Sandy Bridge processors
A bit of History
Sandy Bridge was the first generation of processors for socket 1155 and shared a lot of innovation including an IGP and ring bus design. To date, the ring bus design is used processors up-to but not including high-end Skylake-X which moved towards its mesh structure. Let's do the steps and inter architecture name changes, as there have been seven steps:
Westmere | Core i | Tick | 32 nm | 2010 |
Sandy Bridge | Core i 2xxx | Tock | 32 nm | 2011 |
Ivy Bridge | Core i 3xxx | Tick | 22 nm | 2012 |
Haswell | Core i 4xxx | Tock | 22 nm | 2013 |
Broadwell | Core i 5xxx | Tick | 14 nm | 2014 & 2015 for desktops |
Skylake | Core i 6xxx | Tock | 14 nm | 2015 |
Kabylake | Core i 7xxx | Tock | 14 nm | 2016 |
Coffee lake | Core i 8xxx | TOCK | 14 nm | 2017 |
Sandy Bridge was a completely new architecture. The overall processor performance staggered us all and inside the die, merged deeply in there, we spotted this new thing, an integrated GPU with twice the performance of the last generation we saw from Clarkdale processors. It was an improvement in the low-end segment. There was more though, we noticed a new AVX instruction set extension and also spotted an updated Turbo engine allowing much more efficient per core performance and clock frequencies. Finally, power consumption was another factor that was addressed. Paired with Sandy bridge came new motherboard chipsets, ten in total of which five were intended for desktop processors, namely the P67, H67, Q65, Q67, and B65. The P67 chipset was targeted at performance and enthusiast end users allowing tweaking and providing performance features.
The Architecture
The previous Clarkdale processors had a 45nm GPU and a 32nm CPU core placed onto one chip package, the Sandy Bridge architecture came together and merged these two parts on die based on a 32nm fabrication node. SB (Sandy Bridge) Core i5 and i7 based processors have four physical (execution) CPU cores each capable of one hyper-thread (making 4 physical cores and 8 logical cores hyper-threaded). SB features Intel Turbo Boost which had been further developed and is now at revision 2.0.
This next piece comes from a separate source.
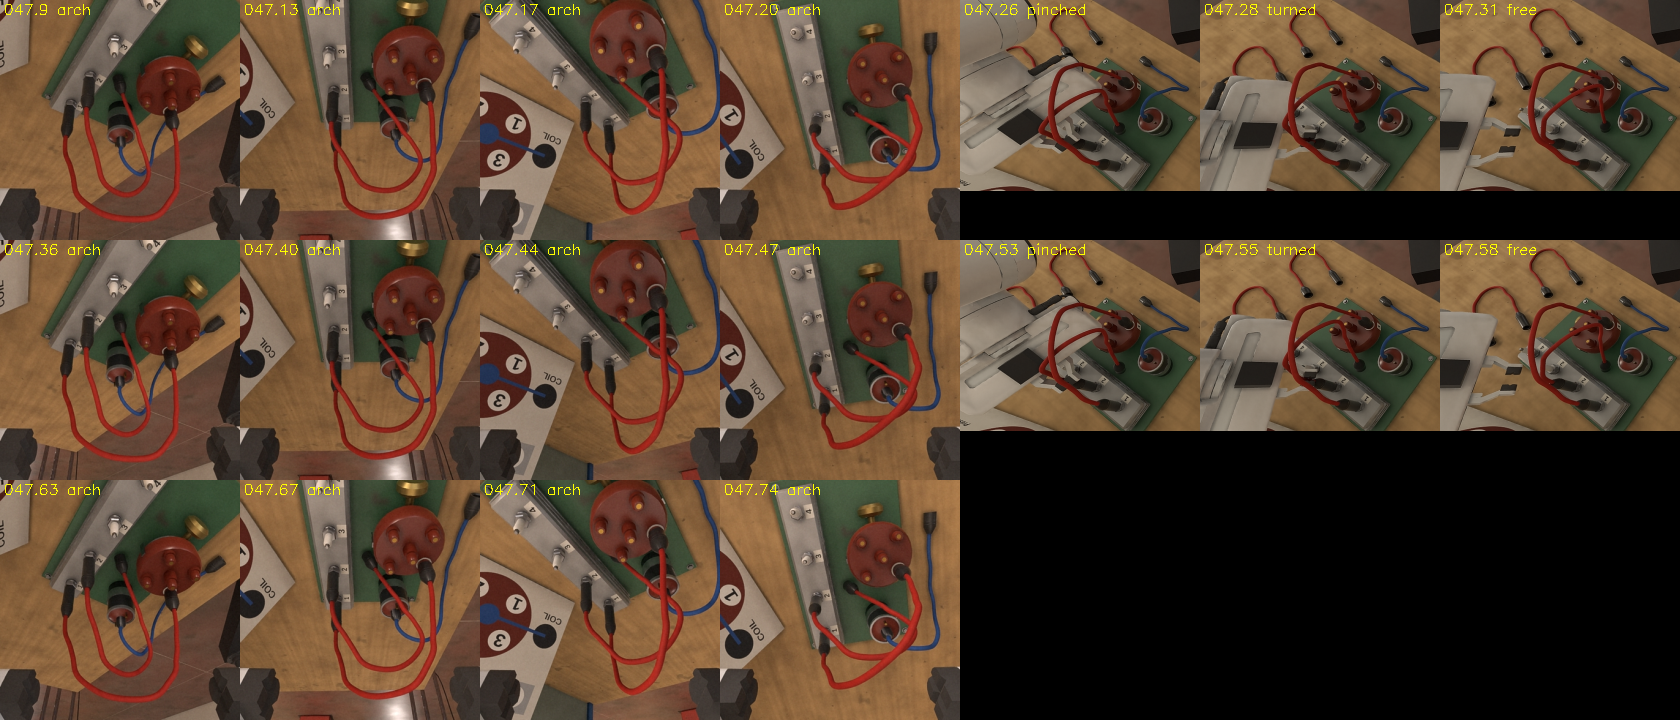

The Core i7 SB processors feature 8MB of Intel Smart Cache and an Integrated Memory Controller (IMC) that supports
I've created a table where you can observe all primary specifications and prices at the time of launch, have a look.
Branding | Core i5 | Core i5 | Core i5 | Core i7 | Core i7 |
Processor | 2400 | 2500 | 2500K | 2600 | 2600K |
Price | $184 | $205 | $216 | $294 | $317 |
TDP | 95W | 95W | 95W | 95W | 95W |
Cores / Threads | 4/4 | 4/4 | 4/4 | 4/8 | 4/8 |
Frequency GHz | 3.1 | 3.3 | 3.3 | 3.4 | 3.4 |
Max Turbo GHz | 3.4 | 3.7 | 3.7 | 3.8 | 3.8 |
DDR3 MHz | 1333 MHz | 1333 MHz | 1333 MHz | 1333 MHz | 1333 MHz |
L3 Cache | 6MB | 6MB | 6MB | 8MB | 8MB |
Intel HD Graphics | 2000 | 2000 | 3000 | 2000 | 3000 |
GPU Max freq | 1100 MHz | 1100 MHz | 1100 MHz | 1350 MHz | 1350 MHz |
Hyper-Threading | No | No | No | Yes | Yes |
AVX Extensions | Yes | Yes | Yes | Yes | Yes |
Socket | LGA 1155 | LGA 1155 | LGA 1155 | LGA 1155 | LGA 1155 |
The Sandy Bridge cache memory consists of a 32KB L1 Data cache, 32KB Instruction cache (= 64KB L1) and then we spot a 256KB L2 cache per core. Then there's an L3 cache that is shared in-between the CPU cores which is 8MB in total for the Core i7 2600 processors and 6MB for the Core i5 2500. The L3 cache sits in the physical form of a ring bus. Thus the L3 cache can be used by the processor cores and also the graphics core. This all still sounds very familiar eh?